Les pays du Franc sont encore loin de la réforme du Franc Cfa, pourtant annoncée en 2019 avec la fermeture des comptes d’opérations auprès du Trésor public français. L’économiste Ndongo Samba Sylla soutient que la tutelle de Paris prévaut toujours sur la monnaie.
La Réforme historique du Fcfa, mettant fin à des décennies de domination française n’a pas été effective quand elle a été annoncée en 2019. Dans un entretien avec « le media », le spécialiste de la Françafrique estime que la fermeture des comptes d’opérations auprès du Trésor public français n’est qu’une mascarade. « Dans les faits, une bonne partie de ces réserves n’a jamais quitté les caisses de Paris », assène-t-il, dénonçant le manque de transparence criant.
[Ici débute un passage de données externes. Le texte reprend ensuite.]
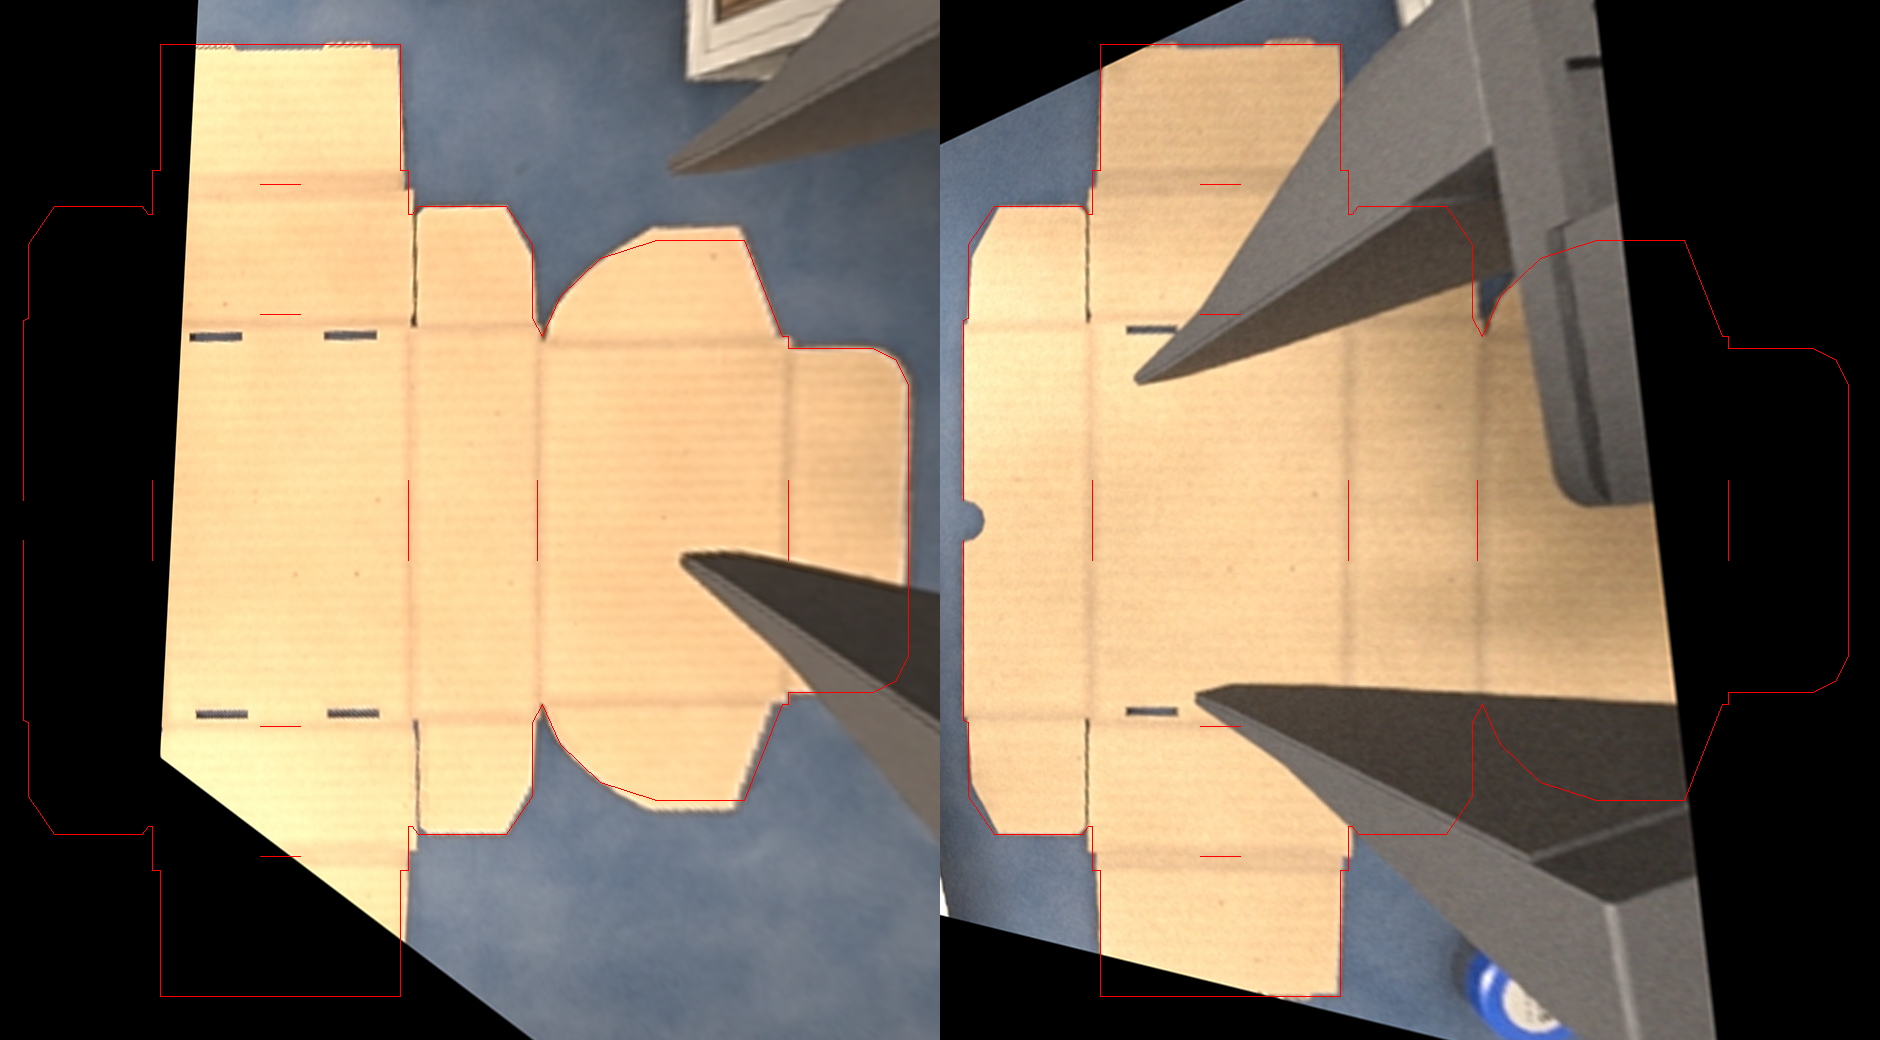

Ce n’est pas tout, l’économiste qualifie la réforme de simple « opération de communication ». La domination monétaire de la France sur le franc cfa devrait prendre fin avec le remplacement de cette monnaie par l’Eco. Une promesse qui s’est enrayée face aux réticences de pays non-francophones comme le Nigeria.
Pour Ndongo Samba Sylla, le statu quo perdure tant que la France conserve un rôle de « garant » sur la nouvelle monnaie ouest-africaine, avec une parité fixe inchangée face à l’euro. « C’est toujours la tutelle de Paris qui prévaut », tranche-t-il.
La jeunesse africaine face au Fcfa
Ces faux-semblants peinent à convaincre une partie de la jeunesse africaine, qui voit dans le « nouveau » CFA un symbole néocolonial à abattre. Une fronde s’organise d’ailleurs au Sénégal, au Mali, au Burkina Faso et au Niger pour l’avènement de véritables monnaies nationales ou régionales affranchies de l’influence française.
Face à ces vents de révolte monétaire, Sylla met en garde : « La France n’a économiquement rien à perdre à maintenir le système actuel ». Et d’appeler les dirigeants africains à concevoir dès à présent des modèles économiques souverains, seule condition pour qu’une future réforme monétaire ait un sens.
Le régime du Président Bassirou Diomaye Faye prend très au la question de la monnaie inscrite comme l’une des réformes majeures dans le volet économie de son programme avec la création d’une monnaie locale si une dynamique communautaire ne venait pas à être impulsée.
« Toutes les élites sont convaincues qu’il y a un problème avec cette monnaie et qu’il faut qu’on assume nos responsabilités pour aller vers autre chose », déclarait mi-mars le nouveau Premier ministre sénégalais, Ousmane Sonko. Abandonner le franc CFA, c’est l’une des promesses de campagne du président Bassirou Diomaye Faye.
Les défenseurs du franc CFA estiment, en général, que le niveau reflète bien le niveau de compétitivité prix dans la région. Tandis que les pourfendeurs du franc CFA avancent que ce niveau est surévalué. »
« Nous devons de manière autonome nous approprier notre monnaie, avoir nos propres institutions, la garantir par nous-mêmes », déclarait le nouveau Premier ministre Ousmane Sonko en janvier 2023.
Deux options s’offrent à la nouvelle équipe au pouvoir au Sénégal, dont une sortie collective, selon Martial Ze Belinga, économiste et sociologue, auteur de Sortir l’Afrique de la servitude monétaire – A qui profite le franc CFA ?
« La première option est une sortie par la monnaie communautaire. Dans son schéma initial, c’est la monnaie de la Communauté des Etats d’Afrique de l’Ouest, qu’on appelle la Cédéao. Cet espace, créé en 1975, s’est fixé pour objectif d’avoir une monnaie commune. Il se trouve que dans ces quinze pays, il y a huit pays qui utilisent le franc CFA.
Comme il y a déjà un projet de monnaie commune et que le Sénégal fait partie à la fois d’une union douanière avec les pays qui utilisent le franc CFA, mais une union douanière avec les pays d’Afrique de l’Ouest, il leur paraît logique de sortir du franc CFA pour aller dans un mouvement collectif vers une monnaie qui serait une monnaie de la CEDEAO », avance l’économiste.